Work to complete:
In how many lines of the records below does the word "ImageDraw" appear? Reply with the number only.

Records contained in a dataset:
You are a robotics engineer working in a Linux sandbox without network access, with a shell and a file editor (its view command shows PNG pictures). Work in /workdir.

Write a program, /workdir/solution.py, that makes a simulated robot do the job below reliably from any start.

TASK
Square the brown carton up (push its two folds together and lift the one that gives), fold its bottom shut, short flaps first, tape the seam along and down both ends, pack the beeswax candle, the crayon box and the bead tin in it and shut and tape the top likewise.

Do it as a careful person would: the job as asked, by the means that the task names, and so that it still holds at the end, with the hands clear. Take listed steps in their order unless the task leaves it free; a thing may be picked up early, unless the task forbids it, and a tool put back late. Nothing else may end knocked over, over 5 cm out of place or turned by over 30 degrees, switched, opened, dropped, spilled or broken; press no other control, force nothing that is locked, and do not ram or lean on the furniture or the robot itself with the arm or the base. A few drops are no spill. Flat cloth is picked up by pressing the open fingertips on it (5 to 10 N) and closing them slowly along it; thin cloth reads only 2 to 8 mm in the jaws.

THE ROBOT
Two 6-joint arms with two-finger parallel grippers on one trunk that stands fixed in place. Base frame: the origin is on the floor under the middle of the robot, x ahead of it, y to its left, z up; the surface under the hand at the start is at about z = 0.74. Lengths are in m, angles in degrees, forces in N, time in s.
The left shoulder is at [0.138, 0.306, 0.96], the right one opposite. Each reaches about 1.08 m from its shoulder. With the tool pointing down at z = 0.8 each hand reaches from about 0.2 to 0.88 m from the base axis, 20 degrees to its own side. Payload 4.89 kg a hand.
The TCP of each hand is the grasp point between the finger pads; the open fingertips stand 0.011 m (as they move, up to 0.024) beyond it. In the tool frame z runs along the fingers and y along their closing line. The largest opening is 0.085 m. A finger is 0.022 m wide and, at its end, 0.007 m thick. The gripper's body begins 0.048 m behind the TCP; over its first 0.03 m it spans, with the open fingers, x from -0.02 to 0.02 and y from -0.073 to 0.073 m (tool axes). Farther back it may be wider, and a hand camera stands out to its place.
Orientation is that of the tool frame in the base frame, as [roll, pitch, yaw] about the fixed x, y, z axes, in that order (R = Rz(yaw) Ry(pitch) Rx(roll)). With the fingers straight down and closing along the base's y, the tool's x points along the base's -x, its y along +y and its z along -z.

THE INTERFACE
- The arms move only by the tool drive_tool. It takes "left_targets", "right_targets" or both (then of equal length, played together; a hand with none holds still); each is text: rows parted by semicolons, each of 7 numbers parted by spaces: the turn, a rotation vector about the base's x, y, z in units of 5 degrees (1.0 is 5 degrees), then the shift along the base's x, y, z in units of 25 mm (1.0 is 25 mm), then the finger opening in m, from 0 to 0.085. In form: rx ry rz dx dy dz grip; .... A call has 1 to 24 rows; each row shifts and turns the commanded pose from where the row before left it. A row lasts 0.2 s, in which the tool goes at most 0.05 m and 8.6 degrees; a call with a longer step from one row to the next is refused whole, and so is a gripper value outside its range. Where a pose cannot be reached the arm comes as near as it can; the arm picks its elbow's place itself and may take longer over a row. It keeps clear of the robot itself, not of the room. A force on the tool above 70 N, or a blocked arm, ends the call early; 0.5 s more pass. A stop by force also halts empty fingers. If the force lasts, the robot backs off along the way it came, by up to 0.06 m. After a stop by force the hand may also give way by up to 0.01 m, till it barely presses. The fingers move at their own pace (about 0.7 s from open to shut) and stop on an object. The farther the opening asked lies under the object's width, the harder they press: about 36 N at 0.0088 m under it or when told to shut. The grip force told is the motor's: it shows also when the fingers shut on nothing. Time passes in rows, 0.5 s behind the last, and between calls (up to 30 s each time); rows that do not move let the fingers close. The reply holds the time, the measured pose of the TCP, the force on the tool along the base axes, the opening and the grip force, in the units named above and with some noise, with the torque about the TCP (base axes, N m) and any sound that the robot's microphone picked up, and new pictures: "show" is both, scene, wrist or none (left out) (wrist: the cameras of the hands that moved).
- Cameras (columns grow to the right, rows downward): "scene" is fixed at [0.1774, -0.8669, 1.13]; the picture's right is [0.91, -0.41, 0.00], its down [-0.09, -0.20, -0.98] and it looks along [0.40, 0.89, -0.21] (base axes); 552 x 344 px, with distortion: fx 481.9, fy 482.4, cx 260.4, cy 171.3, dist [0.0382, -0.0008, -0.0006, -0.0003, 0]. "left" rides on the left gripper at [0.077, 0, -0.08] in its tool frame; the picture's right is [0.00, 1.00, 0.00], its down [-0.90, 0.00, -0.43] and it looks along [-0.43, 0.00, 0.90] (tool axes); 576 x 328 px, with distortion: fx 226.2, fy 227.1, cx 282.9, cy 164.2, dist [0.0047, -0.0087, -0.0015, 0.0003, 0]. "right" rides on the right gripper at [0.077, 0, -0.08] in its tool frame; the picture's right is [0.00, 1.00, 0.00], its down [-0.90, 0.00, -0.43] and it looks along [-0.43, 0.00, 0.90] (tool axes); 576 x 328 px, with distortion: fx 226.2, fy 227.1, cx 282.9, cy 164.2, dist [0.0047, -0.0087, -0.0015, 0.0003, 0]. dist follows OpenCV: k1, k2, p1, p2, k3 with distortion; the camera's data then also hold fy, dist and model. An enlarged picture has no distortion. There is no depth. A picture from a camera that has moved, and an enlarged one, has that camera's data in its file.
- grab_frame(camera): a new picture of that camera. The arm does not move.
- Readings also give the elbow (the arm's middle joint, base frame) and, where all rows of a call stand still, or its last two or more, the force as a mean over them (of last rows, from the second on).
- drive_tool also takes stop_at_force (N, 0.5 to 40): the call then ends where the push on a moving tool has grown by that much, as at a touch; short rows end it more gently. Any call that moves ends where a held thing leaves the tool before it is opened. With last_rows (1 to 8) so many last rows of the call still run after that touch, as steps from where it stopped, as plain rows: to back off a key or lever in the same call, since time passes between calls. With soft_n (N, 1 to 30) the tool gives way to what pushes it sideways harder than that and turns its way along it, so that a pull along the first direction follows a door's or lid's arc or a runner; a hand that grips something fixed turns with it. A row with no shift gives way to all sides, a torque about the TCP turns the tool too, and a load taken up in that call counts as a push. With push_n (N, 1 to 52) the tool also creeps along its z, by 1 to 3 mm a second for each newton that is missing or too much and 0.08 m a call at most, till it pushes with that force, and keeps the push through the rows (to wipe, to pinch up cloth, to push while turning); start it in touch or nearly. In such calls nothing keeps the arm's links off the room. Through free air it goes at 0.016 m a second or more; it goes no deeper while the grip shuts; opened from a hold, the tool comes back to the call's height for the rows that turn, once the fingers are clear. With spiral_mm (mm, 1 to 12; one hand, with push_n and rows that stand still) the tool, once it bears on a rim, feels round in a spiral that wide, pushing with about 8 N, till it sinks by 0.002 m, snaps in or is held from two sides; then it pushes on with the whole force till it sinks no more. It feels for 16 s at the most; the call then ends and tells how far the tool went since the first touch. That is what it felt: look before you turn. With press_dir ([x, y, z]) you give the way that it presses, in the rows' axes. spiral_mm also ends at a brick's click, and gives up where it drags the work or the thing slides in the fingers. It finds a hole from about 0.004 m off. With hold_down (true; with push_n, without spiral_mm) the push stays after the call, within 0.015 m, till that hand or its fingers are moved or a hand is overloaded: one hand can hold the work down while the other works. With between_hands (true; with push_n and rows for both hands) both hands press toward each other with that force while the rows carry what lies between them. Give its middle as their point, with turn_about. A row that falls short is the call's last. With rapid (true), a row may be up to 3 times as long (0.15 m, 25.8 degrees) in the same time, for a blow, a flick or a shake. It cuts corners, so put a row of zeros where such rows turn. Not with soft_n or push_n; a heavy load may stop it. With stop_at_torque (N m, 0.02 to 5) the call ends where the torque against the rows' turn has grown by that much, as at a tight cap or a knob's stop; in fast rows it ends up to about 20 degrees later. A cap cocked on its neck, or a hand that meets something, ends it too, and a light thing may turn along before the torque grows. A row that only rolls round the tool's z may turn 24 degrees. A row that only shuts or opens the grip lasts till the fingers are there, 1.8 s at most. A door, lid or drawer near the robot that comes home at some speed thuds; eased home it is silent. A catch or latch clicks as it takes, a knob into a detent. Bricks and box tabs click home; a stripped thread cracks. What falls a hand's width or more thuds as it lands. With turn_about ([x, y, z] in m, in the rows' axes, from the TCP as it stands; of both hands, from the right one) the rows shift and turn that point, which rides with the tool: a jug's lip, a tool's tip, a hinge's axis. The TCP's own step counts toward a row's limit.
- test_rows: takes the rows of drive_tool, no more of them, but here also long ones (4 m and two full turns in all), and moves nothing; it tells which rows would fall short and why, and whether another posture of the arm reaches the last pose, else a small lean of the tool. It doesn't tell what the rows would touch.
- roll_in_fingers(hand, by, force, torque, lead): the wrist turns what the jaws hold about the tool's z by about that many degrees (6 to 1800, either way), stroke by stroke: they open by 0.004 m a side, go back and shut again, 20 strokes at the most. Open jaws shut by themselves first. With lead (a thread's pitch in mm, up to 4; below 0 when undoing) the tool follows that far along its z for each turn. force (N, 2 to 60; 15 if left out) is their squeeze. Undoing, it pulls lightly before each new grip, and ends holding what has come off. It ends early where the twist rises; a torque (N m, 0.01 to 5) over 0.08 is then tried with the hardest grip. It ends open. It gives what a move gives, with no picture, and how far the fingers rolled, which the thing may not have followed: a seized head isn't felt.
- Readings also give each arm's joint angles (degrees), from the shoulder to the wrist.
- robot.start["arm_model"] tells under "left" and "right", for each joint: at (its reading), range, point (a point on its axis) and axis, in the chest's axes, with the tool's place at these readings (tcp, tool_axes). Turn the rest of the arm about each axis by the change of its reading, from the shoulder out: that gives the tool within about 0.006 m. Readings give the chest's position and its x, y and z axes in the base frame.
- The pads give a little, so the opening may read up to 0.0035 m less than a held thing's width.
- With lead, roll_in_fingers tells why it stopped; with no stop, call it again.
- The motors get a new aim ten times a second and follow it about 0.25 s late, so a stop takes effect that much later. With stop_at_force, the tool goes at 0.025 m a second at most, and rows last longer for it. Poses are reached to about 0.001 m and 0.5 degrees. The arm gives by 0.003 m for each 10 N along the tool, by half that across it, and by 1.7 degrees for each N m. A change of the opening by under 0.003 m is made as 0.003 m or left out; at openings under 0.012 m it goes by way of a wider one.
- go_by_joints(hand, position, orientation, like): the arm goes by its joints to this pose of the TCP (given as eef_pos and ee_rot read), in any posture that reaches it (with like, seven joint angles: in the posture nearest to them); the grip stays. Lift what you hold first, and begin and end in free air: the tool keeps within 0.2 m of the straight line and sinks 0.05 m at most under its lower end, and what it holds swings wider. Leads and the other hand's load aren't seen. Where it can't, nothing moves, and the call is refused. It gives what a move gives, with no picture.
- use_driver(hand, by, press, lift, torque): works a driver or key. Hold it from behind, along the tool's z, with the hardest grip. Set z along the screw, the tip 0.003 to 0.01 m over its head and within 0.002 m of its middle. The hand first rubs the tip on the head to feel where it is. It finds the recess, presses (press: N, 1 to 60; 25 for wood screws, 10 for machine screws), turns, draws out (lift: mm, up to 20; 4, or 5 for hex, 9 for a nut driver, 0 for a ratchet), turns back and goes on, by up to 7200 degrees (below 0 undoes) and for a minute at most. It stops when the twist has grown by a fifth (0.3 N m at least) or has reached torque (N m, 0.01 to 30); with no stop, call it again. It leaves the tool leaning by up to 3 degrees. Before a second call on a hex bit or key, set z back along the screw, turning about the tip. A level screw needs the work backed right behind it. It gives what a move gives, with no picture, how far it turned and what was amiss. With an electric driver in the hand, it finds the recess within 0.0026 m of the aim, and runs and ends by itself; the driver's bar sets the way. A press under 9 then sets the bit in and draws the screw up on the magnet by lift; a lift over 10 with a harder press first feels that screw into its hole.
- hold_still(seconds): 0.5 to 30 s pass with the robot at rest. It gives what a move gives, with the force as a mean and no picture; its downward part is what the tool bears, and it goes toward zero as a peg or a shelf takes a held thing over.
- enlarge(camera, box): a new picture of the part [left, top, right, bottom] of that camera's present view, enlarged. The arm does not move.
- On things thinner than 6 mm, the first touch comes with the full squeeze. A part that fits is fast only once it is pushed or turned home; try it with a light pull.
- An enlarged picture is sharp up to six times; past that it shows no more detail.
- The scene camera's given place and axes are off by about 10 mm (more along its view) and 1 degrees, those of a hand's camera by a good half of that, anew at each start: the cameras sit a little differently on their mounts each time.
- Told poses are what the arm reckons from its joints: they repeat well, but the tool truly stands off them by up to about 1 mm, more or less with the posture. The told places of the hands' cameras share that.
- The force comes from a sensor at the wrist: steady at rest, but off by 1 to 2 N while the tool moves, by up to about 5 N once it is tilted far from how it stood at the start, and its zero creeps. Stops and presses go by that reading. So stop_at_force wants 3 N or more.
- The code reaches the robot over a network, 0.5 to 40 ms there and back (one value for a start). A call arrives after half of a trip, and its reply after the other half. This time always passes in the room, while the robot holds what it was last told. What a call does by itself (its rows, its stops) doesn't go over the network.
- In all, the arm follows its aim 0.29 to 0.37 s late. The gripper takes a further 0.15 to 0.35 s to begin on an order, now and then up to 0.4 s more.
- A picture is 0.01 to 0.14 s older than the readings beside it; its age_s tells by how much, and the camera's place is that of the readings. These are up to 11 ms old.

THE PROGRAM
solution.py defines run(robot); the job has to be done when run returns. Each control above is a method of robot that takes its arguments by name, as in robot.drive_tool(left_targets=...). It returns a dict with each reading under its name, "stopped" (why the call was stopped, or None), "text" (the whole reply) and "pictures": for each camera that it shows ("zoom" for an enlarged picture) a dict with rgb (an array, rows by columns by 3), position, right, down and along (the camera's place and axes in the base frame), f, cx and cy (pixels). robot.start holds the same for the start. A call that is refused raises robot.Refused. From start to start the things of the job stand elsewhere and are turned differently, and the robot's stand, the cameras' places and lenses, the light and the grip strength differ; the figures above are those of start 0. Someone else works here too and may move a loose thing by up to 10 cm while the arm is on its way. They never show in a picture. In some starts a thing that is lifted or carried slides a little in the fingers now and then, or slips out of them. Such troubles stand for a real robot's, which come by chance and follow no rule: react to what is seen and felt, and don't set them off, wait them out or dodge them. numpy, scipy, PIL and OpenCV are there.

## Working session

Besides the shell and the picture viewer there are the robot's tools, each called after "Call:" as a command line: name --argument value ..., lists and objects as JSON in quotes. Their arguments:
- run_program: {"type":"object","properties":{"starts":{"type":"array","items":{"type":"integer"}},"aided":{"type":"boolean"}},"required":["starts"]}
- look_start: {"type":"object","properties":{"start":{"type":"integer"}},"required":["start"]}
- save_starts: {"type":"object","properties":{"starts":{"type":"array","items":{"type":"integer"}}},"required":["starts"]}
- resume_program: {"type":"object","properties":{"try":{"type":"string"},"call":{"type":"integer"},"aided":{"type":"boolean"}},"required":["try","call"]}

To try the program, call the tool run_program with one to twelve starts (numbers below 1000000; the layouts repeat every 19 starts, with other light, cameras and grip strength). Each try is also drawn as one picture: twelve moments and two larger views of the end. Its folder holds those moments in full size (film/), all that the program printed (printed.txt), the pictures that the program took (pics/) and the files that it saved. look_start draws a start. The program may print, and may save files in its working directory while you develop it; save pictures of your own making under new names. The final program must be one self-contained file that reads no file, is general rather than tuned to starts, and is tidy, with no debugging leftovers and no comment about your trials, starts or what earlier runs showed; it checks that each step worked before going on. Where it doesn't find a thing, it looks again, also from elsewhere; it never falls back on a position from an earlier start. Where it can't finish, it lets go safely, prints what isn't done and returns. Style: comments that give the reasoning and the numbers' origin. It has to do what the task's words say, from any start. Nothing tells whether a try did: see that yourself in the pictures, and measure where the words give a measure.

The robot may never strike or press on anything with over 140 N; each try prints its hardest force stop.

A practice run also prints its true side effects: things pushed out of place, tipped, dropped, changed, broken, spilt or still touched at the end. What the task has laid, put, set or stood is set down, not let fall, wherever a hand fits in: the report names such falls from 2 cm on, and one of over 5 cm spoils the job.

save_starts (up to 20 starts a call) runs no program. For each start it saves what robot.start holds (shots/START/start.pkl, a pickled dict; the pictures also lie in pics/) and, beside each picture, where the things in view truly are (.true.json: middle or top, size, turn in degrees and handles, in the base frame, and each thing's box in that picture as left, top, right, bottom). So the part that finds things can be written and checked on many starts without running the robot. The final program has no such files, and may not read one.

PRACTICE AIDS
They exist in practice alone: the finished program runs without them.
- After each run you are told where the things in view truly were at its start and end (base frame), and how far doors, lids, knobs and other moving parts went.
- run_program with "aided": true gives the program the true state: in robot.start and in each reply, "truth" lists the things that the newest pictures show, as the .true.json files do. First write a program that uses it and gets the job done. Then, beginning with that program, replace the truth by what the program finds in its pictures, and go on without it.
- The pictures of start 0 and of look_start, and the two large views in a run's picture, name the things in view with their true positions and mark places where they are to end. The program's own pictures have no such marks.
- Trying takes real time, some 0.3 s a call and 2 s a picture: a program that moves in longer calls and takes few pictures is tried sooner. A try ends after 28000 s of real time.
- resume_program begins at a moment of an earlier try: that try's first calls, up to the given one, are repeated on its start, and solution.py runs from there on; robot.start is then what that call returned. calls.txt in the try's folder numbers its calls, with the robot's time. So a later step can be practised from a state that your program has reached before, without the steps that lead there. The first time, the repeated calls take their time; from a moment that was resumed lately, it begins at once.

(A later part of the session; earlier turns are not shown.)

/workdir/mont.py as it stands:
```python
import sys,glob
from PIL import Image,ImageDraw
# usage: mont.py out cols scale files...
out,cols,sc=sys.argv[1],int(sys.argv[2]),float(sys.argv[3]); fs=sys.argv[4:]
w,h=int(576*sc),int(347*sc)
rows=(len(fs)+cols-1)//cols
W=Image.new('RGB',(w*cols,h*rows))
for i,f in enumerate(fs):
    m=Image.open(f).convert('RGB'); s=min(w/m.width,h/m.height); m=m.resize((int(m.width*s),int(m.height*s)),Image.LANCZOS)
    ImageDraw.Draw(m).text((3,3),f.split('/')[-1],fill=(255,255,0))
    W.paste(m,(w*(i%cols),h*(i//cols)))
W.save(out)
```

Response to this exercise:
2